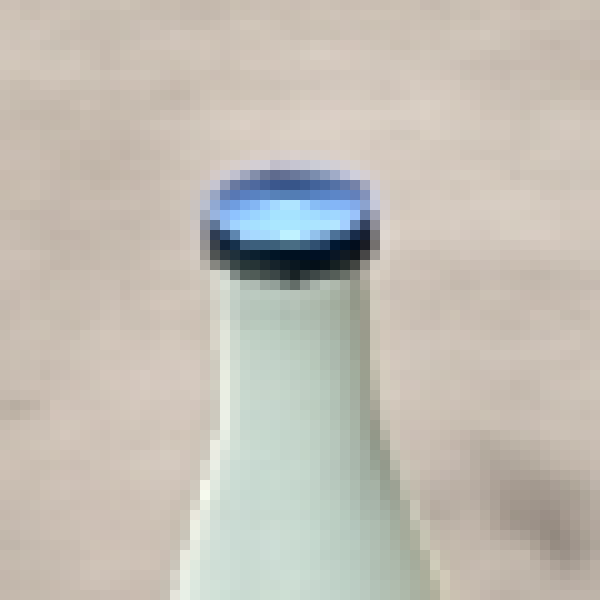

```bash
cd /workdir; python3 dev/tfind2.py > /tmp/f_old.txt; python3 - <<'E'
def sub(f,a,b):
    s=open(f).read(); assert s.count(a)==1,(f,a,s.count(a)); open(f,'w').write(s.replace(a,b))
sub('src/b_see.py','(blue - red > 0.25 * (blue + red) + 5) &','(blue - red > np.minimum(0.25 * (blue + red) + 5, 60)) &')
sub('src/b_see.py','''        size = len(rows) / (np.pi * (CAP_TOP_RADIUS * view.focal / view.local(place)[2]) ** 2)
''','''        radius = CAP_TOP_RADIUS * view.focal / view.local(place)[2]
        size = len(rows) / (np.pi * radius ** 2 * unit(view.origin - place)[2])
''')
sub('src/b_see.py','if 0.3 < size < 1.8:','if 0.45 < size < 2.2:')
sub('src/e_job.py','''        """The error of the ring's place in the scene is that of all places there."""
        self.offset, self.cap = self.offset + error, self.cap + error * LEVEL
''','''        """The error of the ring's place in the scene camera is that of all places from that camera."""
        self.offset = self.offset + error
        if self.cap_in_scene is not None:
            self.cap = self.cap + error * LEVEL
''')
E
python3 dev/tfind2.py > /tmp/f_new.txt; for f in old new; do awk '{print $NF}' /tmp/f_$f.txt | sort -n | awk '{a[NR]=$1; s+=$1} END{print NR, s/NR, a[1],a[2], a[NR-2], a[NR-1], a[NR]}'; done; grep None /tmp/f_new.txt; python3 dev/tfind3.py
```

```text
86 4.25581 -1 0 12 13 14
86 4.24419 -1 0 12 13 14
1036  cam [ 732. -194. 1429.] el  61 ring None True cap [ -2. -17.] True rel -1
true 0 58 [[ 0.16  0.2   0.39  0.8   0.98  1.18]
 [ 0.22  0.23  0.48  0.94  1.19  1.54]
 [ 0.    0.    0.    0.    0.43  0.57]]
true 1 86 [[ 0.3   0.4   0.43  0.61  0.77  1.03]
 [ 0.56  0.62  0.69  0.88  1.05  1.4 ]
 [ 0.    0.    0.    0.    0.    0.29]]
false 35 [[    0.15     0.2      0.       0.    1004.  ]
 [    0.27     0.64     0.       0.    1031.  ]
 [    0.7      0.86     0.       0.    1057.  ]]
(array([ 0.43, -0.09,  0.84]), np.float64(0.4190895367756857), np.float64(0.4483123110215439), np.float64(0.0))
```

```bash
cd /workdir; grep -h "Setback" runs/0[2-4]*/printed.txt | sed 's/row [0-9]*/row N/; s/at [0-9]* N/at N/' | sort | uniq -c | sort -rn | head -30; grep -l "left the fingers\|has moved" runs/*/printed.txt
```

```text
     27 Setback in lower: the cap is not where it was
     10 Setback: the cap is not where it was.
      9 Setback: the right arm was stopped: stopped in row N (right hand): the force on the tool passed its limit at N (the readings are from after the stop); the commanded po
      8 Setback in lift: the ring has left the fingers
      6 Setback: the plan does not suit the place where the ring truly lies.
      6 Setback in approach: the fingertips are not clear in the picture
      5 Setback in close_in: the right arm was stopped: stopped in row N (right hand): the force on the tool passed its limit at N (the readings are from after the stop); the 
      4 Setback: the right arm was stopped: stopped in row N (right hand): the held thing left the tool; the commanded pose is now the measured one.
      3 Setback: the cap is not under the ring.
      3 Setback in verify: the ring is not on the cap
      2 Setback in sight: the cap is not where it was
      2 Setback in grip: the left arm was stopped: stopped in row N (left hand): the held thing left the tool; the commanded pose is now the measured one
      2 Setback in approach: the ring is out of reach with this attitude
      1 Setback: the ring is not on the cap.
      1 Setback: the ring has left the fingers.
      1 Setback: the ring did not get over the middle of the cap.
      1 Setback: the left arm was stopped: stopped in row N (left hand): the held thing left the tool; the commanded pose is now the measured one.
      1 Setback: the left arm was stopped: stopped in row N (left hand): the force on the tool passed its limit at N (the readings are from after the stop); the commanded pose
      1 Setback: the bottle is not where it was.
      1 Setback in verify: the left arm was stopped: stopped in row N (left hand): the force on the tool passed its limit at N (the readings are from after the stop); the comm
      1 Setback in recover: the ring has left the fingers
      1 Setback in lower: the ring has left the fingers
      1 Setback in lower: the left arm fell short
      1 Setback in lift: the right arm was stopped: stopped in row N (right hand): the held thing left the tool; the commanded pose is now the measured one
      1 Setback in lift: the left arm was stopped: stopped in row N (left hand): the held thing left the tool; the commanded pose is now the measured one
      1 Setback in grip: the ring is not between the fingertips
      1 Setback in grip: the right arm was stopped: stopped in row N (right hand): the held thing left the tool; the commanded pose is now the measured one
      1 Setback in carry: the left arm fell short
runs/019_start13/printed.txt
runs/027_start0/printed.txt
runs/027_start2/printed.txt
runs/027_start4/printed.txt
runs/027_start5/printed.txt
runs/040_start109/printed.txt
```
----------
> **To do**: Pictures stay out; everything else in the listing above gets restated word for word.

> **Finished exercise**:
```bash
cd /workdir; python3 dev/tfind2.py > /tmp/f_old.txt; python3 - <<'E'
def sub(f,a,b):
    s=open(f).read(); assert s.count(a)==1,(f,a,s.count(a)); open(f,'w').write(s.replace(a,b))
sub('src/b_see.py','(blue - red > 0.25 * (blue + red) + 5) &','(blue - red > np.minimum(0.25 * (blue + red) + 5, 60)) &')
sub('src/b_see.py','''        size = len(rows) / (np.pi * (CAP_TOP_RADIUS * view.focal / view.local(place)[2]) ** 2)
''','''        radius = CAP_TOP_RADIUS * view.focal / view.local(place)[2]
        size = len(rows) / (np.pi * radius ** 2 * unit(view.origin - place)[2])
''')
sub('src/b_see.py','if 0.3 < size < 1.8:','if 0.45 < size < 2.2:')
sub('src/e_job.py','''        """The error of the ring's place in the scene is that of all places there."""
        self.offset, self.cap = self.offset + error, self.cap + error * LEVEL
''','''        """The error of the ring's place in the scene camera is that of all places from that camera."""
        self.offset = self.offset + error
        if self.cap_in_scene is not None:
            self.cap = self.cap + error * LEVEL
''')
E
python3 dev/tfind2.py > /tmp/f_new.txt; for f in old new; do awk '{print $NF}' /tmp/f_$f.txt | sort -n | awk '{a[NR]=$1; s+=$1} END{print NR, s/NR, a[1],a[2], a[NR-2], a[NR-1], a[NR]}'; done; grep None /tmp/f_new.txt; python3 dev/tfind3.py
```

```text
86 4.25581 -1 0 12 13 14
86 4.24419 -1 0 12 13 14
1036  cam [ 732. -194. 1429.] el  61 ring None True cap [ -2. -17.] True rel -1
true 0 58 [[ 0.16  0.2   0.39  0.8   0.98  1.18]
 [ 0.22  0.23  0.48  0.94  1.19  1.54]
 [ 0.    0.    0.    0.    0.43  0.57]]
true 1 86 [[ 0.3   0.4   0.43  0.61  0.77  1.03]
 [ 0.56  0.62  0.69  0.88  1.05  1.4 ]
 [ 0.    0.    0.    0.    0.    0.29]]
false 35 [[    0.15     0.2      0.       0.    1004.  ]
 [    0.27     0.64     0.       0.    1031.  ]
 [    0.7      0.86     0.       0.    1057.  ]]
(array([ 0.43, -0.09,  0.84]), np.float64(0.4190895367756857), np.float64(0.4483123110215439), np.float64(0.0))
```

```bash
cd /workdir; grep -h "Setback" runs/0[2-4]*/printed.txt | sed 's/row [0-9]*/row N/; s/at [0-9]* N/at N/' | sort | uniq -c | sort -rn | head -30; grep -l "left the fingers\|has moved" runs/*/printed.txt
```

```text
     27 Setback in lower: the cap is not where it was
     10 Setback: the cap is not where it was.
      9 Setback: the right arm was stopped: stopped in row N (right hand): the force on the tool passed its limit at N (the readings are from after the stop); the commanded po
      8 Setback in lift: the ring has left the fingers
      6 Setback: the plan does not suit the place where the ring truly lies.
      6 Setback in approach: the fingertips are not clear in the picture
      5 Setback in close_in: the right arm was stopped: stopped in row N (right hand): the force on the tool passed its limit at N (the readings are from after the stop); the 
      4 Setback: the right arm was stopped: stopped in row N (right hand): the held thing left the tool; the commanded pose is now the measured one.
      3 Setback: the cap is not under the ring.
      3 Setback in verify: the ring is not on the cap
      2 Setback in sight: the cap is not where it was
      2 Setback in grip: the left arm was stopped: stopped in row N (left hand): the held thing left the tool; the commanded pose is now the measured one
      2 Setback in approach: the ring is out of reach with this attitude
      1 Setback: the ring is not on the cap.
      1 Setback: the ring has left the fingers.
      1 Setback: the ring did not get over the middle of the cap.
      1 Setback: the left arm was stopped: stopped in row N (left hand): the held thing left the tool; the commanded pose is now the measured one.
      1 Setback: the left arm was stopped: stopped in row N (left hand): the force on the tool passed its limit at N (the readings are from after the stop); the commanded pose
      1 Setback: the bottle is not where it was.
      1 Setback in verify: the left arm was stopped: stopped in row N (left hand): the force on the tool passed its limit at N (the readings are from after the stop); the comm
      1 Setback in recover: the ring has left the fingers
      1 Setback in lower: the ring has left the fingers
      1 Setback in lower: the left arm fell short
      1 Setback in lift: the right arm was stopped: stopped in row N (right hand): the held thing left the tool; the commanded pose is now the measured one
      1 Setback in lift: the left arm was stopped: stopped in row N (left hand): the held thing left the tool; the commanded pose is now the measured one
      1 Setback in grip: the ring is not between the fingertips
      1 Setback in grip: the right arm was stopped: stopped in row N (right hand): the held thing left the tool; the commanded pose is now the measured one
      1 Setback in carry: the left arm fell short
runs/019_start13/printed.txt
runs/027_start0/printed.txt
runs/027_start2/printed.txt
runs/027_start4/printed.txt
runs/027_start5/printed.txt
runs/040_start109/printed.txt
```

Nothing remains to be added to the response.